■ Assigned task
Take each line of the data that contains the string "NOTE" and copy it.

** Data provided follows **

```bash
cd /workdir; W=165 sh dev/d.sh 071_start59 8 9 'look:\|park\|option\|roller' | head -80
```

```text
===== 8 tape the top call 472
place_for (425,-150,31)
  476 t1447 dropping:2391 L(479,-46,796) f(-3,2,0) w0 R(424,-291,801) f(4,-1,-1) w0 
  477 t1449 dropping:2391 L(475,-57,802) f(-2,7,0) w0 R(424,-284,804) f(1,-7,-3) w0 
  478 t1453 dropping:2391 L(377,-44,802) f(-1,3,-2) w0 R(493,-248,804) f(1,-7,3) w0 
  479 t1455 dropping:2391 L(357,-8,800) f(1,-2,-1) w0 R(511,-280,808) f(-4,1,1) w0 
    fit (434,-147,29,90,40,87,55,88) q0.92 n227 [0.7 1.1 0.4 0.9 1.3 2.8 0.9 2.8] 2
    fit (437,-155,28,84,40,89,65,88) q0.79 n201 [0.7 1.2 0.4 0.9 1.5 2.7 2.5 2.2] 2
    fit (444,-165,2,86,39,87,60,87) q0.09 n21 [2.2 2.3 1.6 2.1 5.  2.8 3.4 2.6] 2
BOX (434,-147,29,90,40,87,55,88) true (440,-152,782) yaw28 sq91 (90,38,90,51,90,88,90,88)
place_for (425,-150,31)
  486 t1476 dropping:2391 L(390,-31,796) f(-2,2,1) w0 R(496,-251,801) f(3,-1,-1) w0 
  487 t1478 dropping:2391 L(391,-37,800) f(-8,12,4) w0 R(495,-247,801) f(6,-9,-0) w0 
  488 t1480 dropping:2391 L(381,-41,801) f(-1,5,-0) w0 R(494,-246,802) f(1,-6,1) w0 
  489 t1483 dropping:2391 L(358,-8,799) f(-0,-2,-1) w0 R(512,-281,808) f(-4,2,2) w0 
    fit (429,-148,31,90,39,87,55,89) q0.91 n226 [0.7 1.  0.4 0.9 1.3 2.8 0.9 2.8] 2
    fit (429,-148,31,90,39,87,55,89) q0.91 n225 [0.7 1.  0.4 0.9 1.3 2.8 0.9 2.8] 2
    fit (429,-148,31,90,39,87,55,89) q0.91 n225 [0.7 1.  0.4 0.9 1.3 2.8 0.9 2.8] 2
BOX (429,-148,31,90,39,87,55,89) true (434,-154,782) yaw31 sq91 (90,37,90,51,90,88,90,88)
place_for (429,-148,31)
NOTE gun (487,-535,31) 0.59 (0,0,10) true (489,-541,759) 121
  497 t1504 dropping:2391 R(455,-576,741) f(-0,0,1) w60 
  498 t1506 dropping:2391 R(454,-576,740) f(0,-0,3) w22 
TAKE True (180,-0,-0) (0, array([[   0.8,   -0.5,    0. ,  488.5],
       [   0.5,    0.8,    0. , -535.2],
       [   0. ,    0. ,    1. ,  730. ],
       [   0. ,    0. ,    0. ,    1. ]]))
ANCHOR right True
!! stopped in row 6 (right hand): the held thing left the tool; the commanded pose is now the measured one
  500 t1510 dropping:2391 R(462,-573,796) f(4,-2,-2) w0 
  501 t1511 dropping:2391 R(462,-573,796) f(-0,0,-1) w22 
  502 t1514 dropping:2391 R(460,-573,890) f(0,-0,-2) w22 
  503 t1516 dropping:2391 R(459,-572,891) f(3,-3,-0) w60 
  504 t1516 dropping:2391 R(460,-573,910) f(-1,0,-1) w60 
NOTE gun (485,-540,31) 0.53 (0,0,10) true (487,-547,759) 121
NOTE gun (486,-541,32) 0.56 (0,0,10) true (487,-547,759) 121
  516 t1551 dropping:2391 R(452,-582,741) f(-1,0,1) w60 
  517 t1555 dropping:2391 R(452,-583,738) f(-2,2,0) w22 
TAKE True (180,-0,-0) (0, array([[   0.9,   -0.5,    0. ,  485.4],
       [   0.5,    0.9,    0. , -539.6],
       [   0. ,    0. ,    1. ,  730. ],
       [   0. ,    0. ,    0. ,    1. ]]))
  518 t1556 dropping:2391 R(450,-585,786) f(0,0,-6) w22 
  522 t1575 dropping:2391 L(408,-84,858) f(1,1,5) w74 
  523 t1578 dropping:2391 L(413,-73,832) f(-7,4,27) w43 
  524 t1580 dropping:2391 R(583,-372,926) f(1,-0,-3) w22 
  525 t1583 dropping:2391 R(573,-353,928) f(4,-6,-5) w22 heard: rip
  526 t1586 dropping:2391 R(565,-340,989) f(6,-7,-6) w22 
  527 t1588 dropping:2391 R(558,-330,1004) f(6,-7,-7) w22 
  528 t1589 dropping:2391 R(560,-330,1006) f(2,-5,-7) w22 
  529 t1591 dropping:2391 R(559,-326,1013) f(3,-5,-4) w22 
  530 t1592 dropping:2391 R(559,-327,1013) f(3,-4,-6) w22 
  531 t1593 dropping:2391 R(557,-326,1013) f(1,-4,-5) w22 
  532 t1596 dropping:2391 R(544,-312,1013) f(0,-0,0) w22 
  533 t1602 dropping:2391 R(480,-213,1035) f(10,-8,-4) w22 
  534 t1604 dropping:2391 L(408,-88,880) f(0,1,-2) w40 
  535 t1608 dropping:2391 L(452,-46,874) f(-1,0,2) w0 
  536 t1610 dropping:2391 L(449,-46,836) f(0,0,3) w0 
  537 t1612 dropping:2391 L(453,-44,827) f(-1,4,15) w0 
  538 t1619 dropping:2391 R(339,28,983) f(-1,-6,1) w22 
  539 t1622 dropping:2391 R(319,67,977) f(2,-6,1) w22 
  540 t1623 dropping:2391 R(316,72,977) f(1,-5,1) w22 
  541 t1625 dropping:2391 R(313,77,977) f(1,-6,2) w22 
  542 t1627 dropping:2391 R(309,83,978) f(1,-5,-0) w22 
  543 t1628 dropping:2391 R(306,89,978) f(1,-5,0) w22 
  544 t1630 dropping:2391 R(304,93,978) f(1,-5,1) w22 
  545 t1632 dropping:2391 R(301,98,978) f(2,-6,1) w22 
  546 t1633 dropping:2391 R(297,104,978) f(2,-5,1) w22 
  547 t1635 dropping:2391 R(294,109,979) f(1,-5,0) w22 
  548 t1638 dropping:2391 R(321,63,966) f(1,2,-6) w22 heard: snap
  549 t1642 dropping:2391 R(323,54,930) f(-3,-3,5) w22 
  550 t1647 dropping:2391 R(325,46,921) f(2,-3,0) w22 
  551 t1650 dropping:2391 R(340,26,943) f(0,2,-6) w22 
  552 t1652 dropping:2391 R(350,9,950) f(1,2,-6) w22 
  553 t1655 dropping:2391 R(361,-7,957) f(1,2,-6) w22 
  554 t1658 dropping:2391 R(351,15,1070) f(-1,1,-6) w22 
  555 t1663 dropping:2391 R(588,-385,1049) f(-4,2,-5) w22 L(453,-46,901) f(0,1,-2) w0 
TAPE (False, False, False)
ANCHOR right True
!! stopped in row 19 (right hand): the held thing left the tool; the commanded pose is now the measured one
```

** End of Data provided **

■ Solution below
NOTE gun (487,-535,31) 0.59 (0,0,10) true (489,-541,759) 121
NOTE gun (485,-540,31) 0.53 (0,0,10) true (487,-547,759) 121
NOTE gun (486,-541,32) 0.56 (0,0,10) true (487,-547,759) 121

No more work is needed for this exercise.